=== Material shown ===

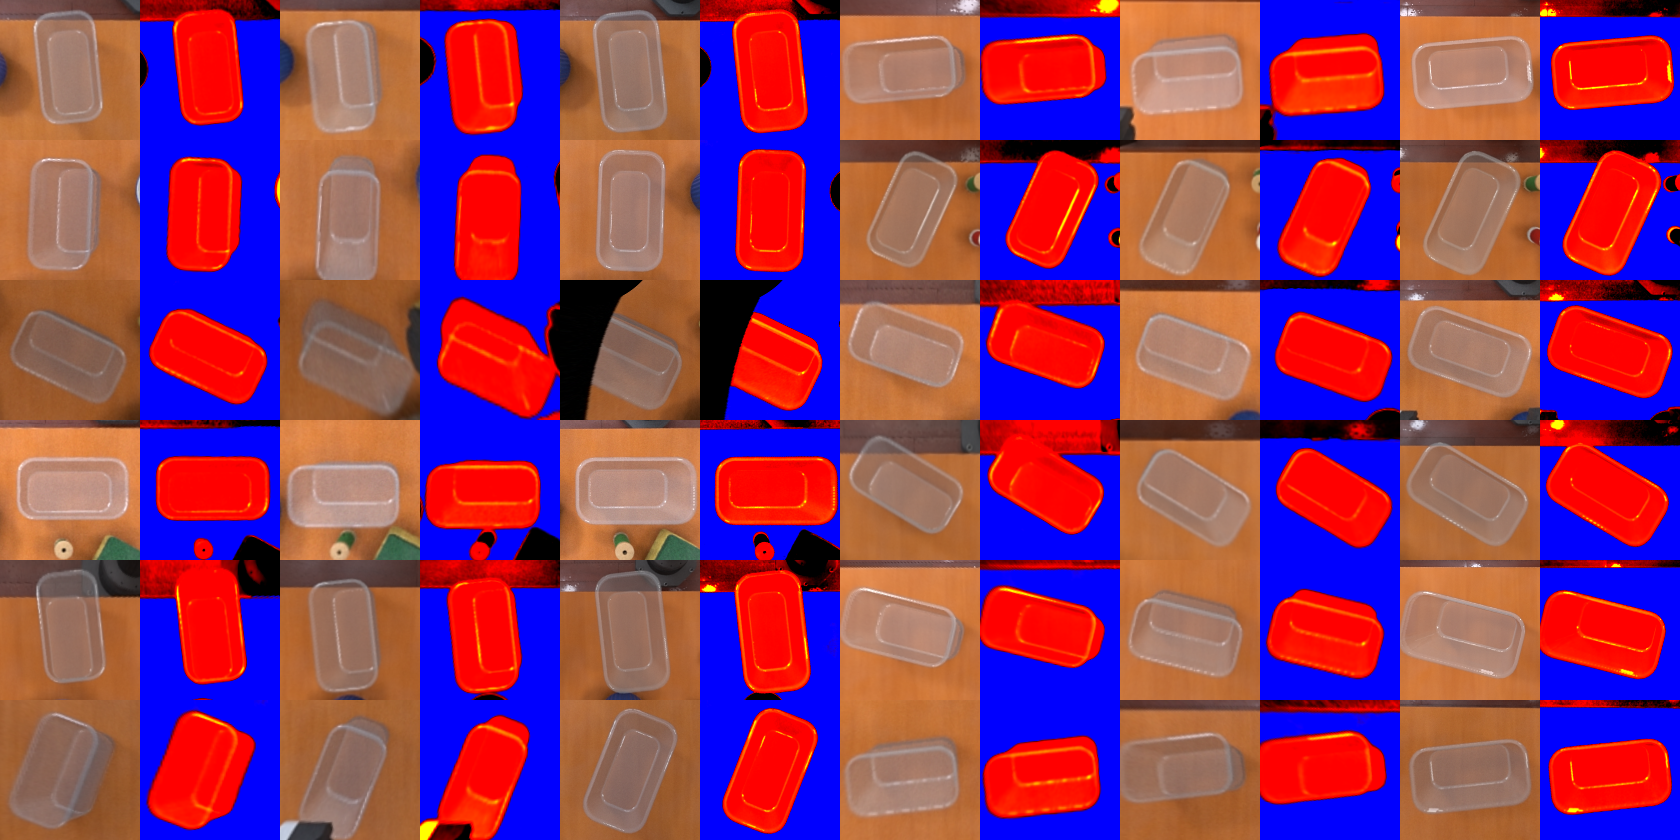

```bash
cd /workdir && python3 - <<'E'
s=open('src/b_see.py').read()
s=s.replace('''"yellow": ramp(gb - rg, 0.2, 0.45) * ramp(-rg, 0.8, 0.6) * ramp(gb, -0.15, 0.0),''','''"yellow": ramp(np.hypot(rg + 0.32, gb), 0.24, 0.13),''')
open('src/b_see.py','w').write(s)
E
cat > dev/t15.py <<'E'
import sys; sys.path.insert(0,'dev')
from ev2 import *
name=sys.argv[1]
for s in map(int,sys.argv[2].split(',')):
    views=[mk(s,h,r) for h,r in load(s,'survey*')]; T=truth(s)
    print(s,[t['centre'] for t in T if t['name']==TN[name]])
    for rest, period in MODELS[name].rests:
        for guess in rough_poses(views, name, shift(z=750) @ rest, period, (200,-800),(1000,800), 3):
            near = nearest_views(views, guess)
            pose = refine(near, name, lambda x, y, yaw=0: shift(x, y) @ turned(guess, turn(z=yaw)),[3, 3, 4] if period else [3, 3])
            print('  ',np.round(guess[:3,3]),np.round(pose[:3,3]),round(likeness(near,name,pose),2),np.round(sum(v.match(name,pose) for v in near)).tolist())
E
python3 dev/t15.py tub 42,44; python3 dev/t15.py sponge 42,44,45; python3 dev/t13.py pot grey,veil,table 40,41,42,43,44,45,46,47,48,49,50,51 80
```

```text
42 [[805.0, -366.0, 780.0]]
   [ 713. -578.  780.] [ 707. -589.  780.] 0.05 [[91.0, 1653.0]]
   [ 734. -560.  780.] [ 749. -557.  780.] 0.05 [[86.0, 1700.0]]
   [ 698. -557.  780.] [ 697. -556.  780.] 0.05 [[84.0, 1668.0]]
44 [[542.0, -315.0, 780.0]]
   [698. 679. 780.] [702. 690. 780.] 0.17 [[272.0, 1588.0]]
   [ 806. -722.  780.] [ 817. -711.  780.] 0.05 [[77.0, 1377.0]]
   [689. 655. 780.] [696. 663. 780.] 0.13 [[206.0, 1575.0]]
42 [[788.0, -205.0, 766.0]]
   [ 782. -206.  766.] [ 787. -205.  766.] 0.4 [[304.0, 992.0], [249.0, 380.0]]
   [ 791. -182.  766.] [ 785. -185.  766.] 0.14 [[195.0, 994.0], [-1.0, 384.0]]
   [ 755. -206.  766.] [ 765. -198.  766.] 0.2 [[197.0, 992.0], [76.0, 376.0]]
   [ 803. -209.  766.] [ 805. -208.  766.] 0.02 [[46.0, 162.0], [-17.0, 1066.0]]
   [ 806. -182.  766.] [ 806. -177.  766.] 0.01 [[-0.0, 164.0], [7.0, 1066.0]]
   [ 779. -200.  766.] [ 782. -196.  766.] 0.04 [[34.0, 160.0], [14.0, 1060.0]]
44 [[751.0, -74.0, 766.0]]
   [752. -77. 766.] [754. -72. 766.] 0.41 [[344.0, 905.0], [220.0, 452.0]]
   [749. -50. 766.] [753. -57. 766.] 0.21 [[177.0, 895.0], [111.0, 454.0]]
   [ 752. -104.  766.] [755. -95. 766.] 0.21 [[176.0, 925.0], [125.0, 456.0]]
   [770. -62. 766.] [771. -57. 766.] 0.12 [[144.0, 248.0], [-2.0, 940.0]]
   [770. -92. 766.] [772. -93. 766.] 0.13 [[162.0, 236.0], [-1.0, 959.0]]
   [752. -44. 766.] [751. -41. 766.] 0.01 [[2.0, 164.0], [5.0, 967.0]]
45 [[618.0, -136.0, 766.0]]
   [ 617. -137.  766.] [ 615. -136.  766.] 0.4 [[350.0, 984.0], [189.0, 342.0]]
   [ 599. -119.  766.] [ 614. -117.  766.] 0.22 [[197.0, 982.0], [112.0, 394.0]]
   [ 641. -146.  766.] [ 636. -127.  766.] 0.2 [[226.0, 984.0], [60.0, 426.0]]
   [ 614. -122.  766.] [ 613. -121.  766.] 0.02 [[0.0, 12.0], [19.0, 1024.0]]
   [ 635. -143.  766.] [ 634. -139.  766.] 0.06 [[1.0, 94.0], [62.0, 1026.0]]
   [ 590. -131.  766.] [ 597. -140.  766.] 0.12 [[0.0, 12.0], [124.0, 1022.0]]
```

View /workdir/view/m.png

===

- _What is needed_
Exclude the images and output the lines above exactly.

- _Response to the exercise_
```bash
cd /workdir && python3 - <<'E'
s=open('src/b_see.py').read()
s=s.replace('''"yellow": ramp(gb - rg, 0.2, 0.45) * ramp(-rg, 0.8, 0.6) * ramp(gb, -0.15, 0.0),''','''"yellow": ramp(np.hypot(rg + 0.32, gb), 0.24, 0.13),''')
open('src/b_see.py','w').write(s)
E
cat > dev/t15.py <<'E'
import sys; sys.path.insert(0,'dev')
from ev2 import *
name=sys.argv[1]
for s in map(int,sys.argv[2].split(',')):
    views=[mk(s,h,r) for h,r in load(s,'survey*')]; T=truth(s)
    print(s,[t['centre'] for t in T if t['name']==TN[name]])
    for rest, period in MODELS[name].rests:
        for guess in rough_poses(views, name, shift(z=750) @ rest, period, (200,-800),(1000,800), 3):
            near = nearest_views(views, guess)
            pose = refine(near, name, lambda x, y, yaw=0: shift(x, y) @ turned(guess, turn(z=yaw)),[3, 3, 4] if period else [3, 3])
            print('  ',np.round(guess[:3,3]),np.round(pose[:3,3]),round(likeness(near,name,pose),2),np.round(sum(v.match(name,pose) for v in near)).tolist())
E
python3 dev/t15.py tub 42,44; python3 dev/t15.py sponge 42,44,45; python3 dev/t13.py pot grey,veil,table 40,41,42,43,44,45,46,47,48,49,50,51 80
```

```text
42 [[805.0, -366.0, 780.0]]
   [ 713. -578.  780.] [ 707. -589.  780.] 0.05 [[91.0, 1653.0]]
   [ 734. -560.  780.] [ 749. -557.  780.] 0.05 [[86.0, 1700.0]]
   [ 698. -557.  780.] [ 697. -556.  780.] 0.05 [[84.0, 1668.0]]
44 [[542.0, -315.0, 780.0]]
   [698. 679. 780.] [702. 690. 780.] 0.17 [[272.0, 1588.0]]
   [ 806. -722.  780.] [ 817. -711.  780.] 0.05 [[77.0, 1377.0]]
   [689. 655. 780.] [696. 663. 780.] 0.13 [[206.0, 1575.0]]
42 [[788.0, -205.0, 766.0]]
   [ 782. -206.  766.] [ 787. -205.  766.] 0.4 [[304.0, 992.0], [249.0, 380.0]]
   [ 791. -182.  766.] [ 785. -185.  766.] 0.14 [[195.0, 994.0], [-1.0, 384.0]]
   [ 755. -206.  766.] [ 765. -198.  766.] 0.2 [[197.0, 992.0], [76.0, 376.0]]
   [ 803. -209.  766.] [ 805. -208.  766.] 0.02 [[46.0, 162.0], [-17.0, 1066.0]]
   [ 806. -182.  766.] [ 806. -177.  766.] 0.01 [[-0.0, 164.0], [7.0, 1066.0]]
   [ 779. -200.  766.] [ 782. -196.  766.] 0.04 [[34.0, 160.0], [14.0, 1060.0]]
44 [[751.0, -74.0, 766.0]]
   [752. -77. 766.] [754. -72. 766.] 0.41 [[344.0, 905.0], [220.0, 452.0]]
   [749. -50. 766.] [753. -57. 766.] 0.21 [[177.0, 895.0], [111.0, 454.0]]
   [ 752. -104.  766.] [755. -95. 766.] 0.21 [[176.0, 925.0], [125.0, 456.0]]
   [770. -62. 766.] [771. -57. 766.] 0.12 [[144.0, 248.0], [-2.0, 940.0]]
   [770. -92. 766.] [772. -93. 766.] 0.13 [[162.0, 236.0], [-1.0, 959.0]]
   [752. -44. 766.] [751. -41. 766.] 0.01 [[2.0, 164.0], [5.0, 967.0]]
45 [[618.0, -136.0, 766.0]]
   [ 617. -137.  766.] [ 615. -136.  766.] 0.4 [[350.0, 984.0], [189.0, 342.0]]
   [ 599. -119.  766.] [ 614. -117.  766.] 0.22 [[197.0, 982.0], [112.0, 394.0]]
   [ 641. -146.  766.] [ 636. -127.  766.] 0.2 [[226.0, 984.0], [60.0, 426.0]]
   [ 614. -122.  766.] [ 613. -121.  766.] 0.02 [[0.0, 12.0], [19.0, 1024.0]]
   [ 635. -143.  766.] [ 634. -139.  766.] 0.06 [[1.0, 94.0], [62.0, 1026.0]]
   [ 590. -131.  766.] [ 597. -140.  766.] 0.12 [[0.0, 12.0], [124.0, 1022.0]]
```

View /workdir/view/m.png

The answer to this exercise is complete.